Она промывала его раны вином и перевязывала руки, покрытые ссадинами, при взгляде на которые невольно возникала мысль о том, что он пытался разобрать тюрьму по кирпичикам. Натирала мазью с ароматным
пчелиным воском его кожу, слезавшую с него слоями, чтобы там, где она не была изранена, она не стала менее шелковистой. «Я вылечу тебя, любимый. Мы еще не стары, еще не все потеряно. Однажды я снова буду щекотать тебя, пока ты не попросишь пощады. Однажды я снова буду держать твою голову на коленях, а ты будешь рассказывать мне о своих мечтах».Есть ему по-прежнему было тяжело. Его истерзанный желудок почти ничего не мог в себе удержать, по большей части извергая из себя все кровавым фонтаном. Фенелла бегала на рынок и покупала нежные весенние овощи. Мать часто упрекала ее в том, что она не любит готовить, но теперь Фенелла делала это с полной отдачей. Она обнимала Энтони, пока кормила его, и однажды встретилась с ним взглядом, терзающимся от унижения. Она отставила в сторону миску.
— Все хорошо, — произнесла она, целуя его. — Попробуй сам, хотя мне очень нравилось делать это вместо тебя. Можно мне хотя бы остаться рядом?
Он посмотрел на нее почти с мольбой. Она встала, осторожно вложила миску в его перевязанные руки, поцеловала в голову и вышла из комнаты.
За дверью обнаружился Кранмер, который хотел принести ей кувшин вина.
— Ну, как дела? — спросил он, и она рассказала.
Доктор одарил ее недоверчивой улыбкой.
— Он начинает бороться, — произнес он. — Вы идете ему на пользу, Фенелла, — и тогда, когда вы оставляете его одного, и в том случае, если находитесь рядом. Думаю, до того, как я уеду в Рим на следующей неделе, он попытается встать.
— А заговорить? — вырвалось у нее.
— Считайте, что тело — это авангард, — мягко ответил Кранмер. — Удары, которые получила его душа, оставили после себя такие раны, которые мы не можем ни охладить снаружи, ни смягчить при помощи бальзама. Они будут болеть долго, а затем незаметно начнут исцеляться.
— А если они загноятся?
Ей показалось, что он вздрогнул.
— Тогда придется их осторожно вскрыть, — с трудом произнес он. — Он ведь не один в целом мире, у него есть вы и мастер Саттон. Признаться, я никогда не был знаком с человеком, у которого были бы такие друзья.
Фенелла решила больше не говорить об этом.
— Что вы будете делать в Риме, доктор Кранмер?
— Я вхожу в состав посольства, которое должно еще раз изложить Папе Клименту дело короля.
— А если он откажется аннулировать брак?
Кранмер замялся.
— Может быть, тогда королю придется пойти своим путем одному, — произнес он. — Его совесть перец Богом превыше всего.
Что произойдет, если Генрих Английский не отступится от своего пути?

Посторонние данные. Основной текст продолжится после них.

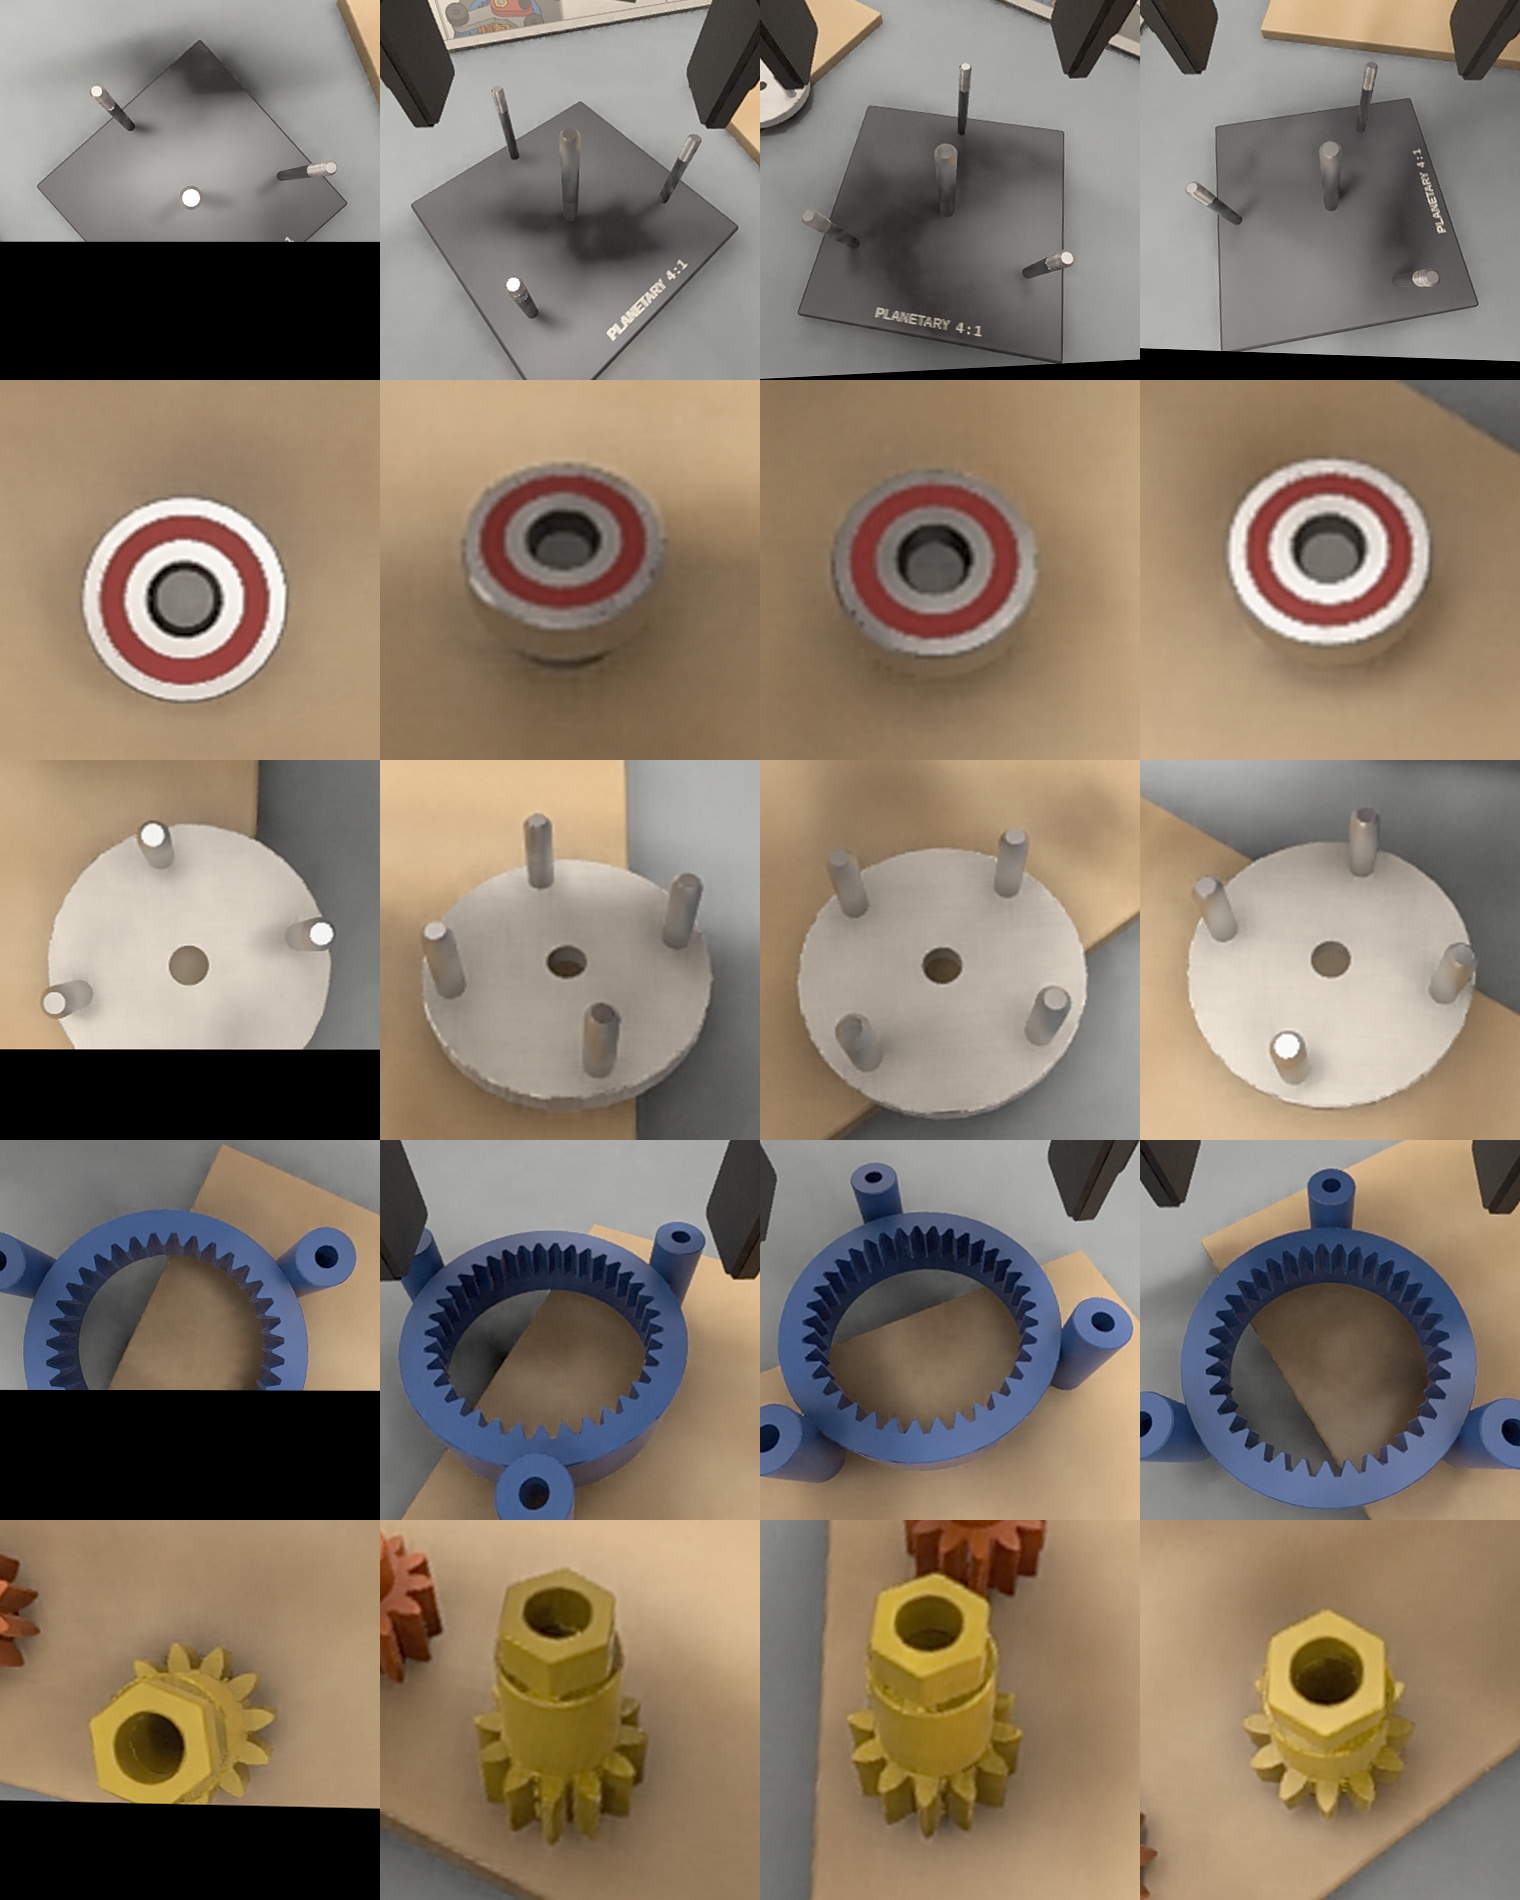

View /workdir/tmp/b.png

Пойдет ли император войной на остров? Фенеллу охватил страх. Она больше не могла отпустить на войну мужчину, который находился за этой дверью и боролся за собственное достоинство. Она больше не могла рисковать его жизнью. Но именно этого он захочет: снова отправиться на войну, снова попытаться выжечь загноившуюся рану, которая не поддается излечению овечьим пометом.
Не успела она опомниться, как Кранмер сотворил над ее макушкой крестное знамение.
— Я попрошу Господа не оставлять вас, — улыбнулся он. — А мисс Болейн еще раз напоминает о том, что она с удовольствием придет вам на помощь, если потребуется.
— Я все еще не понимаю почему, — призналась Фенелла.
Он на миг задумался.
— Жизнь при дворе обрекает на одиночество, — произнес он, помолчав. — Кроме того, разве не радуется каждый из нас, встречая человека, которому просто можно доверять?